The genes tell a story. It’s not the father-to-son thing that we are talking about here. It’s the truth of association and partaking that Sajith cannot escape from. He is for better or worse the Yahapalana baby. The Yahapalana voice. He cannot run away from the last five years of misrule and incompetence. He cannot pretend he was not part of that party.
This is why Sajith Premadasa must make a statement about the MCC compact. Will he go along with it in the event he becomes President? Will he scuttle it? Election outcome notwithstanding, he has to speak up. He has to defend it or condemn it. The problem is that he has offered his silent consent by way of being a member of the Cabinet that approved it!
But this is bigger than Sajith Premadasa. This is bigger than his campaign, which is providing laughs that make Maithripala Sirisena’s and Ranil Wickremesinghe’s foot-in-mouth statements seem halfway intelligent. In short it is no laughing matter.
The Yahapalana Government turned the term ‘good governance’ into a cuss-word. The UNP was supposed to do wonders with the economy. Wickremesinghe and his team claimed that they inherited a massive debt burden. Well, they’ve made it worse, haven’t they? They talked of mismanagement and waste. Pruning waste would yield enough for massive economic turnaround and amazing development, we were told.
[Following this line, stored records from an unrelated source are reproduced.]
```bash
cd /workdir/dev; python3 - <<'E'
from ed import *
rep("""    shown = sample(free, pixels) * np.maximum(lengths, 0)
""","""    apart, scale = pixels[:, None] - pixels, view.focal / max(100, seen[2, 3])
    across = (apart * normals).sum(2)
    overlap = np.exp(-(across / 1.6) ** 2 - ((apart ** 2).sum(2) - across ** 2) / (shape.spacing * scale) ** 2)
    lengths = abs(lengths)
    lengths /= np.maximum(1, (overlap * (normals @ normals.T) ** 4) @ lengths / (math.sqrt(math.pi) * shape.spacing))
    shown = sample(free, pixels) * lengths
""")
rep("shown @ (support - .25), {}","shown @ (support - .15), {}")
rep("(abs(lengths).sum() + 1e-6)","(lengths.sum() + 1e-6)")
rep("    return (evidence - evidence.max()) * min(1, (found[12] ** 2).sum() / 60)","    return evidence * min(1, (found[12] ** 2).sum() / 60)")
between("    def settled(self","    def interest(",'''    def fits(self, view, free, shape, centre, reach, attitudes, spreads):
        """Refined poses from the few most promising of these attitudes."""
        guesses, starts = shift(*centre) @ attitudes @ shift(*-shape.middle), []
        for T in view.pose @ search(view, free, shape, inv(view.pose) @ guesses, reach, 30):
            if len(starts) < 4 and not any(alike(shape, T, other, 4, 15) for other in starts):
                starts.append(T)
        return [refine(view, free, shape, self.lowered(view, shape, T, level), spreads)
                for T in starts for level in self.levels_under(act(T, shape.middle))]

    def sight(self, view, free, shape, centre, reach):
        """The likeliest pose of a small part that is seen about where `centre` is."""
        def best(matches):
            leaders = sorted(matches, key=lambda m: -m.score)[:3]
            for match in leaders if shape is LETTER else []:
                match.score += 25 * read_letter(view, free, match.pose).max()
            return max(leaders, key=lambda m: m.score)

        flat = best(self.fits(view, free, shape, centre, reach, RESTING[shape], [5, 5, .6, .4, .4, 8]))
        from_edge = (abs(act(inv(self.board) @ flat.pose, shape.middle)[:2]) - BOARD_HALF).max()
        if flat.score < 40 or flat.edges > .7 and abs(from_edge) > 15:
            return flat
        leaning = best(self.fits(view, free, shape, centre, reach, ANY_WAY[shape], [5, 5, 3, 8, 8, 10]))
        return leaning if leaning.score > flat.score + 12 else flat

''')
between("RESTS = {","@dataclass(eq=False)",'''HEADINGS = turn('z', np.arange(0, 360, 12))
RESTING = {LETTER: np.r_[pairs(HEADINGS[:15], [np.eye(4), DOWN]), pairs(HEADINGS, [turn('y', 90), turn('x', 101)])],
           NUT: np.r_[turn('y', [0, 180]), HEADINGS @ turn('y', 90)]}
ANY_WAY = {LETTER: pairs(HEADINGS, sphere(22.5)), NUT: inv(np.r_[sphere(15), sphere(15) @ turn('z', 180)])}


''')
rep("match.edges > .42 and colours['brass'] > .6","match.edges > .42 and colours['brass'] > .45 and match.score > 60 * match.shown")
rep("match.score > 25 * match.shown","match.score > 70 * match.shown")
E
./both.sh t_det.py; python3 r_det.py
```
Zilch on the ground. The growth rate (by which the UNP’s neoliberals swear) is abysmal, with only Afghanistan’s performance being worse. No wonder that not a single big-name businessman attended the much hyped ‘business forum’ organized by Sajith Premadasa’s campaign team. Gotabhaya Rajapaksa’s event was packed to capacity, not by ‘brought-in’ crowds but people seen as business leaders.
It’s the ordinary folks who count, however, when it comes to an election. They are certainly not cheering the Yahapalana Government. Even if we counted out the wrecking of national security that facilitated the Easter Sunday attacks, the disappointment and even disgust is palpable on the city streets and in the villages (those places that Colombots, Funded Voices, Born Again Democrats, Candlelight Ladies and other Kolombians are ignorant about).
The MCC could, theoretically, make for a far more pronounced (and abiding) US footprint on the island. And the USA is NOT Sri Lanka’s friend. Nothing demonstrates this more than the machinations of that country in Geneva, interestingly supported by people like Mangala Samaraweera who literally wrote the country into a hole with Resolution 30/1 of the UNHRC.
There’s an apt Sinhala saying about the destructive ways of those on their way out: hk hld fldry;a ì|f.k hkjd (yana yakaa korahath bindagena yanava). The ‘going devil’ will wreck everything before he leaves. Is that the story of the Sajith Premadasa’s Cabinet approving the MCC Compact? The wrecking is disturbing, obviously. It also means that there’s a devil on the way out. Small consolation but consolation nevertheless.